Question: I have been declaring my profit as a capital gain for the past 3 years. That way it's 50% less taxed in Quebec/Canada but it's still way too much. I was born in Canada and live there permanently. According to the research, I have done what I am looking for is a kind of holding company, a way to drastically reduce the taxes I would have to pay and perhaps lease vehicles and invest in real estate with that company. I am using two brokers for the moment, an offshore one that pays the profits via BTC, a company/bank account that is crypto-friendly is a plus. The second broker would have to be registered to the due company we're talking about. Companies formation and all these things are not my cups of tea, let me know what do you have in mind regarding this.

Our answer: There are plenty of jurisdictions that offer low or even zero taxation for income received by the companies established in these jurisdictions. Certain countries do not have a corporate income tax at all (offshore islands) or apply 0% corporate income tax rate (United Arab Emirates). Some other countries have special tax incentives that allow applying small corporate income tax rates (for example, Cyprus allows to reduce the corporate income tax rate to 2.5%, Malta to 5%). If the properly structured, profit of Dutch partnerships is exempt from tax.

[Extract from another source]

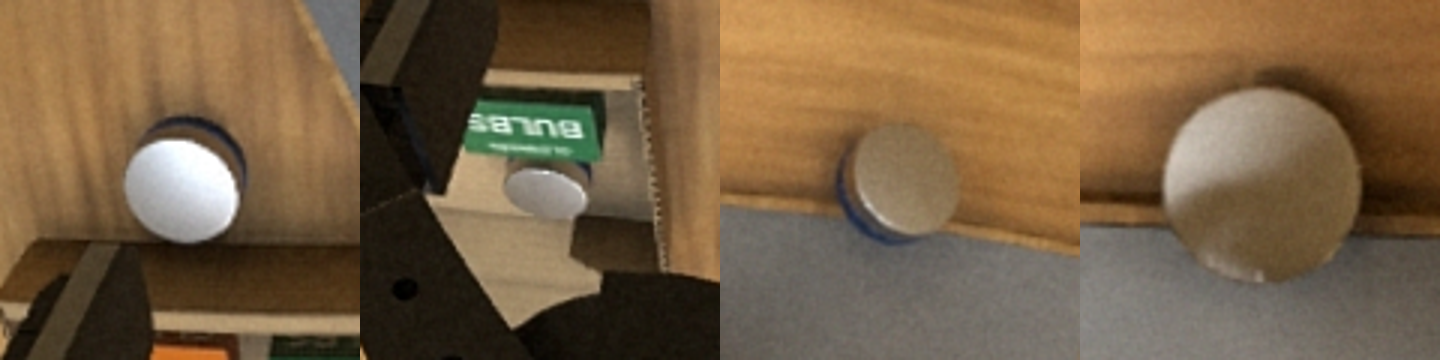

So I am trying to say that there are a lot of different tax structuring options. The main aspects which need to be considered are the Controlled Foreign Corporation (CFC) rule in Canada and the “Permanent Establishment” (PE) concept. Under CFC rule your local tax authorities might try to tax income of the foreign company as if it was your personal income. Under PE concept your local tax authorities might try to tax income of the foreign company in Canada as it was income of “deemed” Canadian company. Special tax planning techniques help to mitigate these risks. So any structure you will choose should take into consideration all circumstances in order to avoid negative consequences and find the best option for you.

Case #2 from the public

Question: I currently have a UK ltd and I'm not a fan of having to pay tax on every profit, even if it's not distributed. I keep the most profit in the company. How does the Estonian system differ from this? And what would be the appropriate method to redomicile the UK company to Estonia and how much would it cost?

Our answer: Estonia does not tax the profits of the company as long as they are not distributed, i.e. reinvested profit is not subject to tax. But when profit is distributed, Estonia applies the following taxes: (i) profit tax and (ii) dividend tax. An Estonian company might work in your case only if you are not planning to withdraw money in the form of dividends. As a general rule, Estonian tax authorities examine all expenses of the company very carefully to prevent taking money from the country without taxation. I have clients who came to Estonia a long time ago, made good profits, but can’t find a way to get out of there without paying taxes.

In your case, I would be looking for other solutions. For example, a Cyprus company might benefit from special tax incentives and pay only 2.5% corporate income tax rate in some instances. Maltese companies are subject to an effective tax rate of 5%. The United Arab Emirates does not apply corporate income tax at all. All these countries do not tax dividends paid to the shareholder. However, dividends would be taxed in the UK under domestic rules. You could take a part of the money as salaries in these countries and depending on the circumstances salaries would be taxed at a low rate (in UAE – 0%). Under UK and Cyprus, Malta and UAE treaty for the avoidance of double taxation, the UK does not have any right to tax these salaries in the country.